1- O PROBLEMA FILOSÓFICO DA COMPREENSÃO HISTÓRICA

 

 

            Ao começarmos a estudar a História do Direito, podemos pensar que o conteúdo desta disciplina já está pronto para ser abordado: basta ir aos livros e pesquisar os fatos do passado, os personagens importantes, as datas e o que se costuma considerar que seja o material comum do historiador. Infelizmente a História não é tão simples como parece. As dificuldades já aparecem em um exame mais aprofundado da questão do objeto da História.

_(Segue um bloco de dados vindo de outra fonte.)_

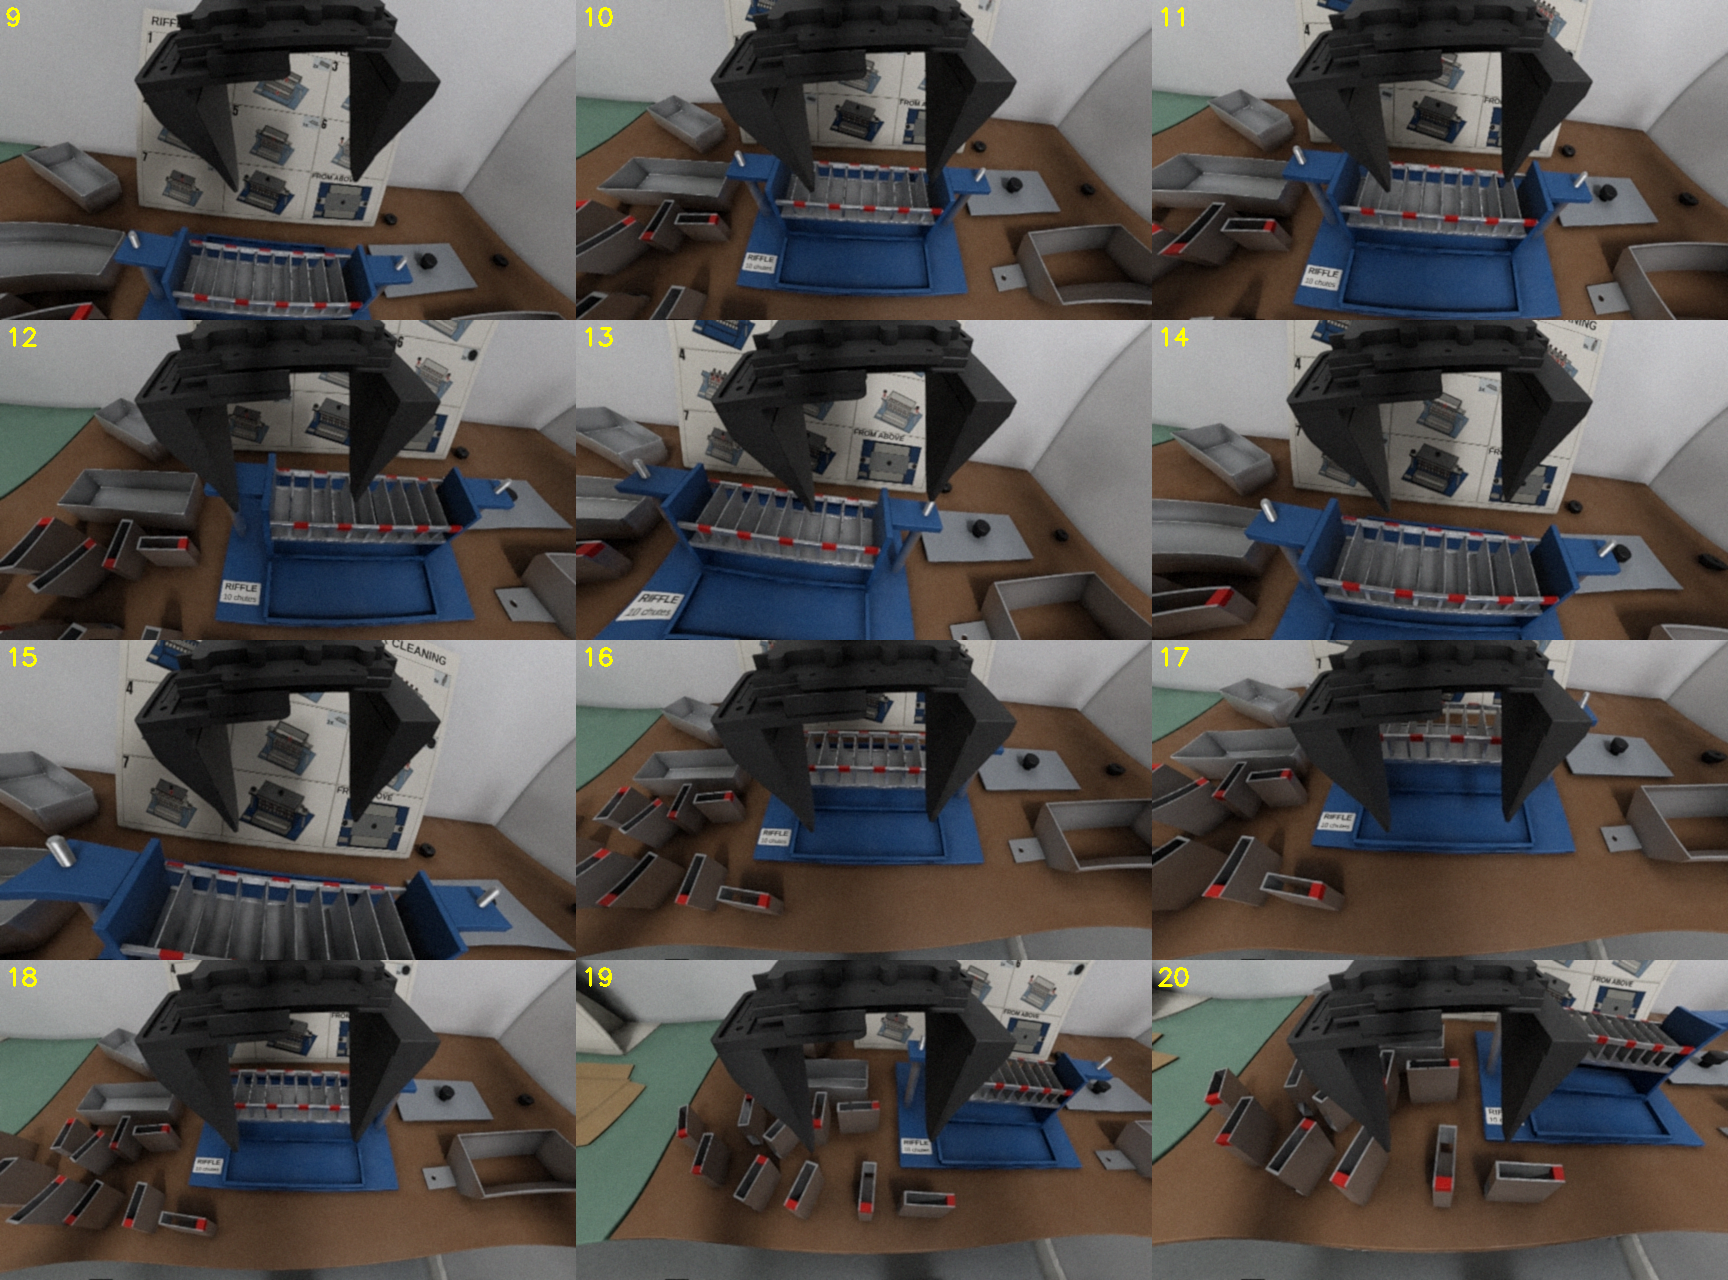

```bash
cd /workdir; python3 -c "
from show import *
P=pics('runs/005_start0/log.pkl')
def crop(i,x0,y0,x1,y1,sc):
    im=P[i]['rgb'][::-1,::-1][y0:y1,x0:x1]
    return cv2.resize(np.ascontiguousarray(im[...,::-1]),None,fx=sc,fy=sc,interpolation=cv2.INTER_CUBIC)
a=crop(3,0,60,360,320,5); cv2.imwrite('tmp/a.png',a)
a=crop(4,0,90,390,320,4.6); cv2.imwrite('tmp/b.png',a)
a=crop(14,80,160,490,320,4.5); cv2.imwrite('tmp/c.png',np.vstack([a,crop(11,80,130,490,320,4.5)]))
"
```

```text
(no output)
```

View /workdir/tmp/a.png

            Comecemos com um exemplo atual para ilustrar a dificuldade do objeto de estudo do historiador. Recentemente, como é sabido, o Iraque foi invadido pelo Estados Unidos e pelo Reino Unido e Sadam Hussein foi deposto por supostamente possuir armas de destruição em massa. Ao que se sabe até agora, tais armas ainda não foram encontradas. Este motivo pode tanto cair no esquecimento como ser futuramente lembrado; somente o tempo poderá dizê-lo. Como denominar as forças que promoveram o conflito: coalizão, como a rede de televisão CNN o fez ou forças invasoras, como a rede Al-Jazeera? As questões que envolvem este fato histórico poderiam ser facilmente multiplicadas, como o petróleo ou a universalidade da democracia como justificativa para a ação política.

            Este é um exemplo evidente que o fato histórico, antes de adquirir esta qualificação, é um conflito de versões, quase sempre contraditórias e antagônicas. Mas afinal, com quem está a verdade sobre o fato histórico? A busca da verdade neste terreno encontra imensas dificuldades. Podemos apontar pelo menos três: primeira, os fatos acontecem dentro de uma determinada cultura; segunda, a compreensão dos fatos também é realizada dentro de uma cultura, nem sempre a mesma em que ocorre o fato; e a terceira, e talvez mais importante, a cultura muda com o tempo, logo a compreensão dos fatos também se modifica.  O termo cultura aqui deve ser entendido no seu mais amplo sentido: desde a língua até o conjunto de valores de uma determinada sociedade. Deve ser observado que aquilo que compõe uma ‘cultura’ também não é um conjunto de dados homogêneos. Uma dada cultura, uma determinada língua, sempre compreende variações dentro do mesmo conceito. Assim como a cultura gaúcha e a cultura nordestina não são iguais, ambas também não deixam de fazer parte ou de compor a cultura brasileira.

            Estas considerações iniciais têm a função de enfatizar a seguinte afirmação: o conhecimento histórico é um conhecimento construído pela compreensão humana, portanto não é único, não é homogêneo e não é unilateral.

            Mas afirmando isto, que o conhecimento histórico é um conhecimento relativo, não estaríamos diante da impossibilidade de construir uma disciplina dotada de objetividade, de certezas e de juízos precisos acerca do objeto da História? Esta é uma das grandes questões que envolvem esta disciplina: qual o método que ela utiliza ou deveria utilizar? Aqui não pretendemos dar uma resposta, mas expor as principais soluções que foram sugeridas pelos pensadores, de modo que o leitor possa  avaliar e talvez construir a sua resposta a esta interrogação.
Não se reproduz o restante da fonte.